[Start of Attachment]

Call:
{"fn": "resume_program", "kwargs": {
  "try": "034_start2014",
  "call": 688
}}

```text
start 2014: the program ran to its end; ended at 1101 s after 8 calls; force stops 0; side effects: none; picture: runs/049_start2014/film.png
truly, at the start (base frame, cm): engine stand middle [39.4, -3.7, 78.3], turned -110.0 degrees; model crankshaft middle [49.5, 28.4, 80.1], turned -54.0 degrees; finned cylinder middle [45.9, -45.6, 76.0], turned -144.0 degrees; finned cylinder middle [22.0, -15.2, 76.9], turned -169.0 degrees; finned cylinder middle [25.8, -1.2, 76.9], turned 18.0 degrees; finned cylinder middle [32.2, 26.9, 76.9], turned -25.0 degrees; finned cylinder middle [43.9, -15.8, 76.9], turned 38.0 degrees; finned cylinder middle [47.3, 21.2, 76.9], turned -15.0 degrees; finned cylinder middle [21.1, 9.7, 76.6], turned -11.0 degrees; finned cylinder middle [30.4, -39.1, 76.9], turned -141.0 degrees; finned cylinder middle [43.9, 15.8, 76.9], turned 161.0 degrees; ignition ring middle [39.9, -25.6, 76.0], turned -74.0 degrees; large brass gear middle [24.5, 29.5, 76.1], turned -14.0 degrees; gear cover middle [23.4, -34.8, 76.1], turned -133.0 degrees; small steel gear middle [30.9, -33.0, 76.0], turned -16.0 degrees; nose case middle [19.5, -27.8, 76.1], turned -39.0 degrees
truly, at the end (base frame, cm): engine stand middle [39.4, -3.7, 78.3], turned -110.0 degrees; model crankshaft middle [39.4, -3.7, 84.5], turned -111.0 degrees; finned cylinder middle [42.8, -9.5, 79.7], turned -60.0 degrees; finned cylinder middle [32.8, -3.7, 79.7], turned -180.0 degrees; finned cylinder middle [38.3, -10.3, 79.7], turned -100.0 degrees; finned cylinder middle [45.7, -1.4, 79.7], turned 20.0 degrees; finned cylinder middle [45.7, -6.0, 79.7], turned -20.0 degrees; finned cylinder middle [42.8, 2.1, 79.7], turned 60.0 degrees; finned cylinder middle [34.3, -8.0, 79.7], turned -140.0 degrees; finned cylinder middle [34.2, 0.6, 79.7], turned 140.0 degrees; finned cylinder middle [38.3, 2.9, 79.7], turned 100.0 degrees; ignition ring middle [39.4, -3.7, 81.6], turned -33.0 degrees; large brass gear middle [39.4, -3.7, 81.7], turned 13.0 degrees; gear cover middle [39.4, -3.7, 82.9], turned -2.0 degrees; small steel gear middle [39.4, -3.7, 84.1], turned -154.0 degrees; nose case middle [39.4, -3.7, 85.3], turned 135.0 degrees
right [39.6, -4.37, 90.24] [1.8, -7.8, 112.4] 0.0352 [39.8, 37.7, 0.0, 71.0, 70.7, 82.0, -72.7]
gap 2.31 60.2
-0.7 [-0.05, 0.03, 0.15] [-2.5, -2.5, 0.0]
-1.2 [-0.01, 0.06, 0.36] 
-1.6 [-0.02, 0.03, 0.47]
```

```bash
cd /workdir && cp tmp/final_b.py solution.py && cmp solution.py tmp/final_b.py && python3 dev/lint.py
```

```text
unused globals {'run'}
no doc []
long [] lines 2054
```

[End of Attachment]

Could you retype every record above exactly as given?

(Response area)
Call:
{"fn": "resume_program", "kwargs": {
  "try": "034_start2014",
  "call": 688
}}

```text
start 2014: the program ran to its end; ended at 1101 s after 8 calls; force stops 0; side effects: none; picture: runs/049_start2014/film.png
truly, at the start (base frame, cm): engine stand middle [39.4, -3.7, 78.3], turned -110.0 degrees; model crankshaft middle [49.5, 28.4, 80.1], turned -54.0 degrees; finned cylinder middle [45.9, -45.6, 76.0], turned -144.0 degrees; finned cylinder middle [22.0, -15.2, 76.9], turned -169.0 degrees; finned cylinder middle [25.8, -1.2, 76.9], turned 18.0 degrees; finned cylinder middle [32.2, 26.9, 76.9], turned -25.0 degrees; finned cylinder middle [43.9, -15.8, 76.9], turned 38.0 degrees; finned cylinder middle [47.3, 21.2, 76.9], turned -15.0 degrees; finned cylinder middle [21.1, 9.7, 76.6], turned -11.0 degrees; finned cylinder middle [30.4, -39.1, 76.9], turned -141.0 degrees; finned cylinder middle [43.9, 15.8, 76.9], turned 161.0 degrees; ignition ring middle [39.9, -25.6, 76.0], turned -74.0 degrees; large brass gear middle [24.5, 29.5, 76.1], turned -14.0 degrees; gear cover middle [23.4, -34.8, 76.1], turned -133.0 degrees; small steel gear middle [30.9, -33.0, 76.0], turned -16.0 degrees; nose case middle [19.5, -27.8, 76.1], turned -39.0 degrees
truly, at the end (base frame, cm): engine stand middle [39.4, -3.7, 78.3], turned -110.0 degrees; model crankshaft middle [39.4, -3.7, 84.5], turned -111.0 degrees; finned cylinder middle [42.8, -9.5, 79.7], turned -60.0 degrees; finned cylinder middle [32.8, -3.7, 79.7], turned -180.0 degrees; finned cylinder middle [38.3, -10.3, 79.7], turned -100.0 degrees; finned cylinder middle [45.7, -1.4, 79.7], turned 20.0 degrees; finned cylinder middle [45.7, -6.0, 79.7], turned -20.0 degrees; finned cylinder middle [42.8, 2.1, 79.7], turned 60.0 degrees; finned cylinder middle [34.3, -8.0, 79.7], turned -140.0 degrees; finned cylinder middle [34.2, 0.6, 79.7], turned 140.0 degrees; finned cylinder middle [38.3, 2.9, 79.7], turned 100.0 degrees; ignition ring middle [39.4, -3.7, 81.6], turned -33.0 degrees; large brass gear middle [39.4, -3.7, 81.7], turned 13.0 degrees; gear cover middle [39.4, -3.7, 82.9], turned -2.0 degrees; small steel gear middle [39.4, -3.7, 84.1], turned -154.0 degrees; nose case middle [39.4, -3.7, 85.3], turned 135.0 degrees
right [39.6, -4.37, 90.24] [1.8, -7.8, 112.4] 0.0352 [39.8, 37.7, 0.0, 71.0, 70.7, 82.0, -72.7]
gap 2.31 60.2
-0.7 [-0.05, 0.03, 0.15] [-2.5, -2.5, 0.0]
-1.2 [-0.01, 0.06, 0.36] 
-1.6 [-0.02, 0.03, 0.47]
```

```bash
cd /workdir && cp tmp/final_b.py solution.py && cmp solution.py tmp/final_b.py && python3 dev/lint.py
```

```text
unused globals {'run'}
no doc []
long [] lines 2054
```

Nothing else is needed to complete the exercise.